Fregni, the Harvard researcher who was lead author on both studies, says tDCS would offer one huge advantage when compared with drug treatments. Drugs can potentially expose the entire brain and body to chemical changes, while tDCS would affect only one neighborhood of the brain. “There are large advantages because you are targeting a problem,” he said. Of course, tDCS still has yet to prove itself in a large study.
How, I ask him, would such a low-tech machine ever make it to the market? Who would pay the exorbitant bill required to secure FDA approval for the pocket-size brain zapper, especially when anyone can rip off the design?

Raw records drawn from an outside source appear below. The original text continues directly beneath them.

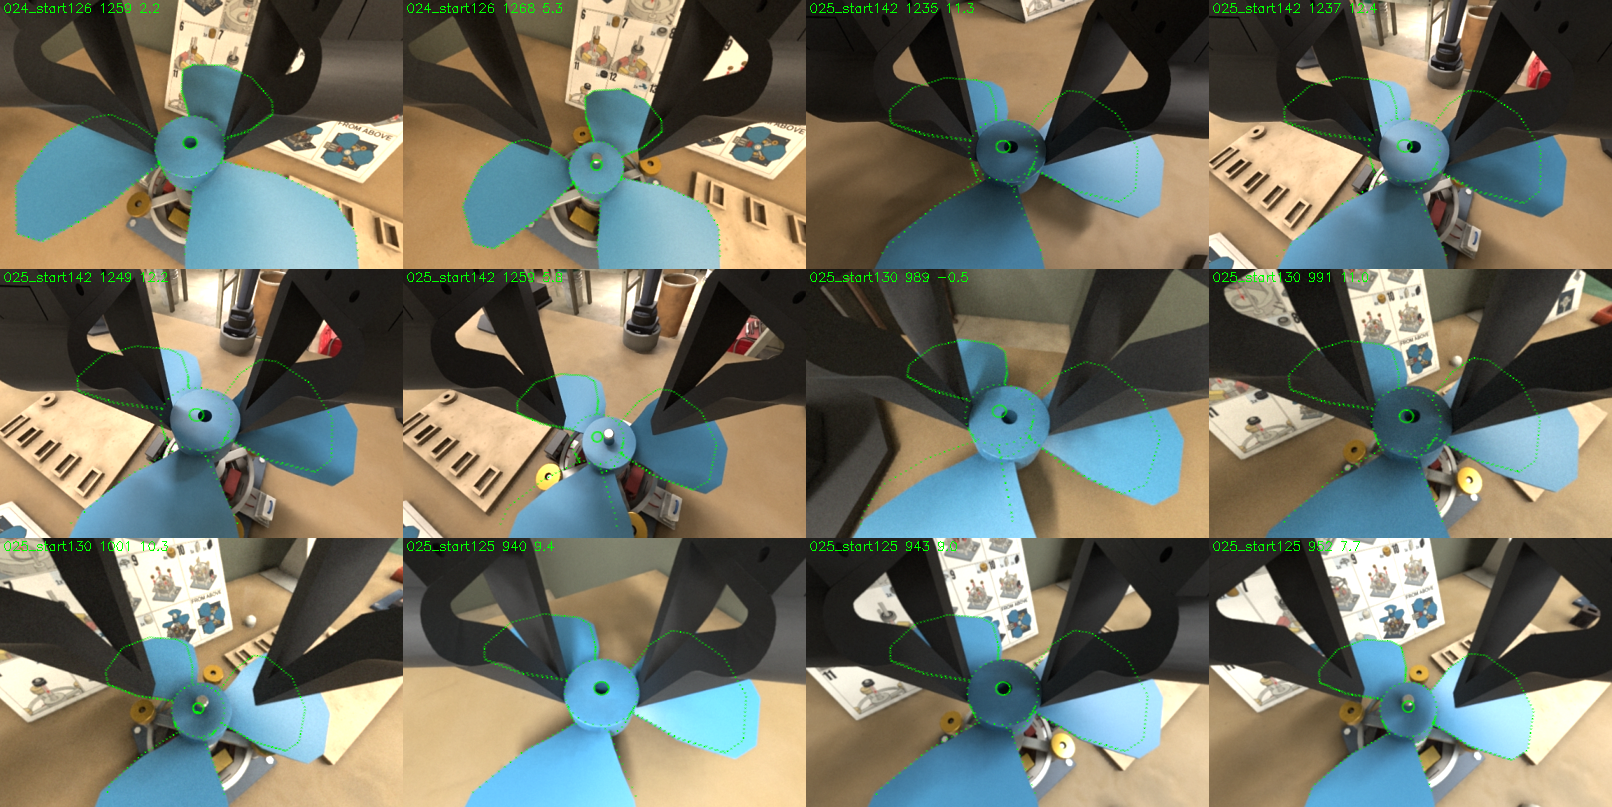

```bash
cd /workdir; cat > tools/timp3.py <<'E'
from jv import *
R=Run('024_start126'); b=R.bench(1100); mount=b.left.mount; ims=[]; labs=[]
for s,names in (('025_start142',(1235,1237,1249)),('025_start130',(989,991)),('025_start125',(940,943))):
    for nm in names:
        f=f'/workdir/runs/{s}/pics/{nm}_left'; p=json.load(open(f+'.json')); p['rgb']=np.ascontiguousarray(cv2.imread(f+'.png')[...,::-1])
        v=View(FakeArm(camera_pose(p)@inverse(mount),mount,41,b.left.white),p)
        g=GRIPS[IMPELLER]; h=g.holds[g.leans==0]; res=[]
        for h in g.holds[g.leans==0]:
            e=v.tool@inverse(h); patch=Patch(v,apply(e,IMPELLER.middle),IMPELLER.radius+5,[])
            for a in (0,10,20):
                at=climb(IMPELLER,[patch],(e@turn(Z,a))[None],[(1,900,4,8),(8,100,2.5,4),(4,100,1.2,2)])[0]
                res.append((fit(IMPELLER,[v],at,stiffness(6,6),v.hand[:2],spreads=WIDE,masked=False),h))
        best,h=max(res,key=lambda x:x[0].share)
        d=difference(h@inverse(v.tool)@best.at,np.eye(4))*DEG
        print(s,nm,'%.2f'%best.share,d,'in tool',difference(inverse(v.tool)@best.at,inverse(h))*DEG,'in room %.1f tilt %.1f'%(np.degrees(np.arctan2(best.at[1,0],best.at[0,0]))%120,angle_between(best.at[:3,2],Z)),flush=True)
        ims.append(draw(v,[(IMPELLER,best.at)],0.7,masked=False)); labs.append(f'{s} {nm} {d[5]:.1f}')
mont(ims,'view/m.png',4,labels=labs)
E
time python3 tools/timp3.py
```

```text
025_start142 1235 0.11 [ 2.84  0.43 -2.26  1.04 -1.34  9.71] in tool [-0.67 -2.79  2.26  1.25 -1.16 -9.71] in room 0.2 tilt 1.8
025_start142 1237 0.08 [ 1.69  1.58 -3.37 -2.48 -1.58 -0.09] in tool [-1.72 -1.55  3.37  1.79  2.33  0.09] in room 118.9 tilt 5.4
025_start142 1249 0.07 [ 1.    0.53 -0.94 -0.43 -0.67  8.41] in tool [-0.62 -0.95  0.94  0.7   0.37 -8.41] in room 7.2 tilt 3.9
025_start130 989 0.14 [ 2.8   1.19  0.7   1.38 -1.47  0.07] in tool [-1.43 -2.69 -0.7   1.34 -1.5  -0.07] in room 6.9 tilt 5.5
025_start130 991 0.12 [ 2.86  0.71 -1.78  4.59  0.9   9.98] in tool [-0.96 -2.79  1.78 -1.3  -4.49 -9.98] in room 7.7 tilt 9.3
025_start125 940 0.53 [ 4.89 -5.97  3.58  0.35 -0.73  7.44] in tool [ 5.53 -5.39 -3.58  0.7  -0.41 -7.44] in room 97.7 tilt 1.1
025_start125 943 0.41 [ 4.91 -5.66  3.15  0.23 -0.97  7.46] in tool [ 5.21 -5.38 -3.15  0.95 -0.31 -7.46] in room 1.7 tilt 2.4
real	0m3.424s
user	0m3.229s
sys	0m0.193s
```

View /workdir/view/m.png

“It’s a big concern, the future of this technique,” Fregni agrees, sighing. Big Pharma, he notes, already has a tried-and-true method for generating profits: a company can change one molecule of an existing drug, make up a new name for it, splash advertisements on TV, and resell it at a much higher price “In a market like that it’s hard to compete,” he says.
Fregni notes that the machine has a greater chance of catching on outside the United States. In Germany, for instance, two companies — Schneider Electronic and Eldith — already sell tDCS machines for use in labs. These gizmos cost a bafflingly large amount of money: the equivalent of thousands of US dollars. Apparently, it pays to sell machines to researchers. But what about ordinary people?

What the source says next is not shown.